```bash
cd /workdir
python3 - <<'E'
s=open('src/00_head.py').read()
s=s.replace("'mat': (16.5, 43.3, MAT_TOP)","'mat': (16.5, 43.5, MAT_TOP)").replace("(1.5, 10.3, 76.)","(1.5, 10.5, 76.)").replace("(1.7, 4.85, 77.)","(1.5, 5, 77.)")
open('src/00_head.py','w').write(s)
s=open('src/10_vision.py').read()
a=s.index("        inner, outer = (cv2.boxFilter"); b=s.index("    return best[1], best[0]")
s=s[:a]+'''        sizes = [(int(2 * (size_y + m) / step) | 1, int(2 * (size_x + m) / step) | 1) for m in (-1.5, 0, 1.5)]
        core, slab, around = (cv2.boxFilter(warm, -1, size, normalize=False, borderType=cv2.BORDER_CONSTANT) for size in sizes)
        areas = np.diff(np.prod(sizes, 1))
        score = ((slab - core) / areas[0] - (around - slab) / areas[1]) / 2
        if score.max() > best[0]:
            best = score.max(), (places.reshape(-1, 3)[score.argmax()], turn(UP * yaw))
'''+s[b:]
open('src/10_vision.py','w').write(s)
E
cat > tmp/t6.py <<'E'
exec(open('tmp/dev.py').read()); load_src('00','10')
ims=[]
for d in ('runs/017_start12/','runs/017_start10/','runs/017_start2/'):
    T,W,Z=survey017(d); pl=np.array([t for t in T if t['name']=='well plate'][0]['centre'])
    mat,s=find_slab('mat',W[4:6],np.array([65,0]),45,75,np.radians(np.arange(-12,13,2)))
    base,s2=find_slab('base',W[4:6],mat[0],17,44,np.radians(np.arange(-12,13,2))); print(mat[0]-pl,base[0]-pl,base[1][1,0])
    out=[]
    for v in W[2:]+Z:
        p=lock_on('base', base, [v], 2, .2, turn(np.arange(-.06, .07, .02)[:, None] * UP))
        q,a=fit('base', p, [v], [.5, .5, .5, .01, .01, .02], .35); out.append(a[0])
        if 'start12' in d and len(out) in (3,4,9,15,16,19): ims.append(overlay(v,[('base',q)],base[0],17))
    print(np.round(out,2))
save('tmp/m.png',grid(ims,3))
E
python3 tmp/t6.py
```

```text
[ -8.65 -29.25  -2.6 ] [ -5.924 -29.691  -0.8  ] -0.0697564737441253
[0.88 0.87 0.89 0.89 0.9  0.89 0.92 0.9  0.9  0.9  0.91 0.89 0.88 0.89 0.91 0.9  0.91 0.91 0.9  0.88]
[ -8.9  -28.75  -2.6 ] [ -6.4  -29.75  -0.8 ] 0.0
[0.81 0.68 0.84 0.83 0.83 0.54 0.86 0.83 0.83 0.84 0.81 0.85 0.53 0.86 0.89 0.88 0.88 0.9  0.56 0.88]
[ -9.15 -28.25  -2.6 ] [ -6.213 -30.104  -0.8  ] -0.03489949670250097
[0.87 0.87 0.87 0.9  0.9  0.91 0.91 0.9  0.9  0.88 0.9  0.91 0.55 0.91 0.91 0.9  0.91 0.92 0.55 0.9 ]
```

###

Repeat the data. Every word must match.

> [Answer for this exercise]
```bash
cd /workdir
python3 - <<'E'
s=open('src/00_head.py').read()
s=s.replace("'mat': (16.5, 43.3, MAT_TOP)","'mat': (16.5, 43.5, MAT_TOP)").replace("(1.5, 10.3, 76.)","(1.5, 10.5, 76.)").replace("(1.7, 4.85, 77.)","(1.5, 5, 77.)")
open('src/00_head.py','w').write(s)
s=open('src/10_vision.py').read()
a=s.index("        inner, outer = (cv2.boxFilter"); b=s.index("    return best[1], best[0]")
s=s[:a]+'''        sizes = [(int(2 * (size_y + m) / step) | 1, int(2 * (size_x + m) / step) | 1) for m in (-1.5, 0, 1.5)]
        core, slab, around = (cv2.boxFilter(warm, -1, size, normalize=False, borderType=cv2.BORDER_CONSTANT) for size in sizes)
        areas = np.diff(np.prod(sizes, 1))
        score = ((slab - core) / areas[0] - (around - slab) / areas[1]) / 2
        if score.max() > best[0]:
            best = score.max(), (places.reshape(-1, 3)[score.argmax()], turn(UP * yaw))
'''+s[b:]
open('src/10_vision.py','w').write(s)
E
cat > tmp/t6.py <<'E'
exec(open('tmp/dev.py').read()); load_src('00','10')
ims=[]
for d in ('runs/017_start12/','runs/017_start10/','runs/017_start2/'):
    T,W,Z=survey017(d); pl=np.array([t for t in T if t['name']=='well plate'][0]['centre'])
    mat,s=find_slab('mat',W[4:6],np.array([65,0]),45,75,np.radians(np.arange(-12,13,2)))
    base,s2=find_slab('base',W[4:6],mat[0],17,44,np.radians(np.arange(-12,13,2))); print(mat[0]-pl,base[0]-pl,base[1][1,0])
    out=[]
    for v in W[2:]+Z:
        p=lock_on('base', base, [v], 2, .2, turn(np.arange(-.06, .07, .02)[:, None] * UP))
        q,a=fit('base', p, [v], [.5, .5, .5, .01, .01, .02], .35); out.append(a[0])
        if 'start12' in d and len(out) in (3,4,9,15,16,19): ims.append(overlay(v,[('base',q)],base[0],17))
    print(np.round(out,2))
save('tmp/m.png',grid(ims,3))
E
python3 tmp/t6.py
```

```text
[ -8.65 -29.25  -2.6 ] [ -5.924 -29.691  -0.8  ] -0.0697564737441253
[0.88 0.87 0.89 0.89 0.9  0.89 0.92 0.9  0.9  0.9  0.91 0.89 0.88 0.89 0.91 0.9  0.91 0.91 0.9  0.88]
[ -8.9  -28.75  -2.6 ] [ -6.4  -29.75  -0.8 ] 0.0
[0.81 0.68 0.84 0.83 0.83 0.54 0.86 0.83 0.83 0.84 0.81 0.85 0.53 0.86 0.89 0.88 0.88 0.9  0.56 0.88]
[ -9.15 -28.25  -2.6 ] [ -6.213 -30.104  -0.8  ] -0.03489949670250097
[0.87 0.87 0.87 0.9  0.9  0.91 0.91 0.9  0.9  0.88 0.9  0.91 0.55 0.91 0.91 0.9  0.91 0.92 0.55 0.9 ]
```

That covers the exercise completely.